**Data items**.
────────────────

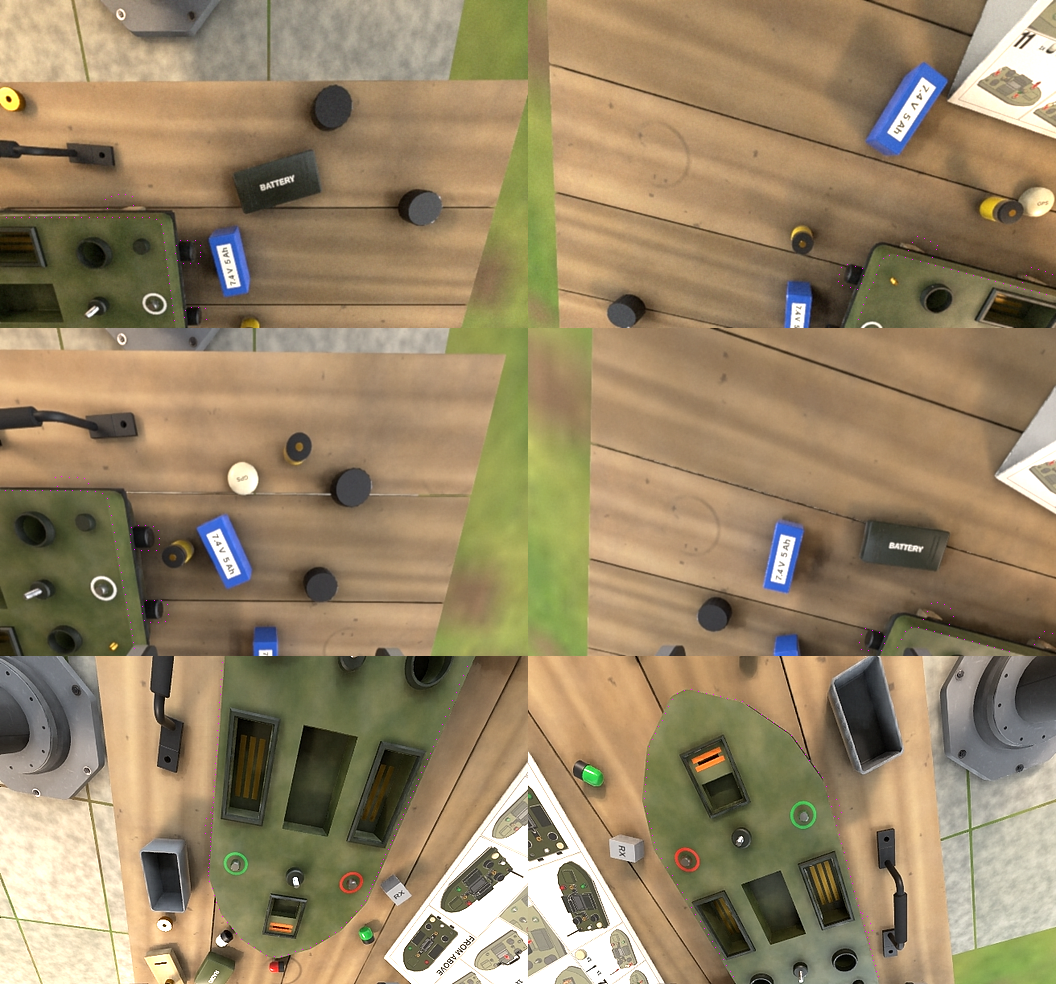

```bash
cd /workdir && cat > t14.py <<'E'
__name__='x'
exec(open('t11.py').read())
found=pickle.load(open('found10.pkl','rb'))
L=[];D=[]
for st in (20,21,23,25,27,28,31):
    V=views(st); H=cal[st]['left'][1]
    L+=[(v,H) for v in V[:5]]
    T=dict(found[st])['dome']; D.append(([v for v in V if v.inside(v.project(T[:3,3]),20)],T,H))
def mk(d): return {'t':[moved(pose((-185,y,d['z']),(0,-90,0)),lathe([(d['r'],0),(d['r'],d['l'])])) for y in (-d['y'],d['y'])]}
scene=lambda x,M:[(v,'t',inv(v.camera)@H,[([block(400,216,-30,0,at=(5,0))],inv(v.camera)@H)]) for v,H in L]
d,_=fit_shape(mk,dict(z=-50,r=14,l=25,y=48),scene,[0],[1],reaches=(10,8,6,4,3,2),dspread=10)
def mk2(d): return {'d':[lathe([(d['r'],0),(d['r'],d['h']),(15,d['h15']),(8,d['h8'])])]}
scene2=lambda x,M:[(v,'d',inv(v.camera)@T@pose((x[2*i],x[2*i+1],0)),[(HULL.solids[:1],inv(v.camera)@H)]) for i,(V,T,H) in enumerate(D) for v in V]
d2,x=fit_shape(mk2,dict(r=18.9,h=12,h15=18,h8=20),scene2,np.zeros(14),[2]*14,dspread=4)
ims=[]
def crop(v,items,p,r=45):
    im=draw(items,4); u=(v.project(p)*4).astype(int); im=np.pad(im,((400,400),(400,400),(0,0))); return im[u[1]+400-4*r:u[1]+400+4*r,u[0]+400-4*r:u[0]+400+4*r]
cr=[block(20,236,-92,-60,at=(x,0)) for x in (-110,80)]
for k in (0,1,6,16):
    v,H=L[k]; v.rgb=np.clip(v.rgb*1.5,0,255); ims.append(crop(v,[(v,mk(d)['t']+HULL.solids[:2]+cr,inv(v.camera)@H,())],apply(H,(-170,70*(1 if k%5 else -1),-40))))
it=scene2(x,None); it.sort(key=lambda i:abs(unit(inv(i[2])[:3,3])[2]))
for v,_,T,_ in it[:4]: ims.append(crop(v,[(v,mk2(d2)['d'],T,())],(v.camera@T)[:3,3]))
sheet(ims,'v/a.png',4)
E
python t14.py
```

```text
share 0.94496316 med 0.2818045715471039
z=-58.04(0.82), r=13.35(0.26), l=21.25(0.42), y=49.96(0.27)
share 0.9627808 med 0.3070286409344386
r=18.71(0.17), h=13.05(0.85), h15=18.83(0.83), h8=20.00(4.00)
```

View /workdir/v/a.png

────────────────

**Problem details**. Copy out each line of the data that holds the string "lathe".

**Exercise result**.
def mk(d): return {'t':[moved(pose((-185,y,d['z']),(0,-90,0)),lathe([(d['r'],0),(d['r'],d['l'])])) for y in (-d['y'],d['y'])]}
def mk2(d): return {'d':[lathe([(d['r'],0),(d['r'],d['h']),(15,d['h15']),(8,d['h8'])])]}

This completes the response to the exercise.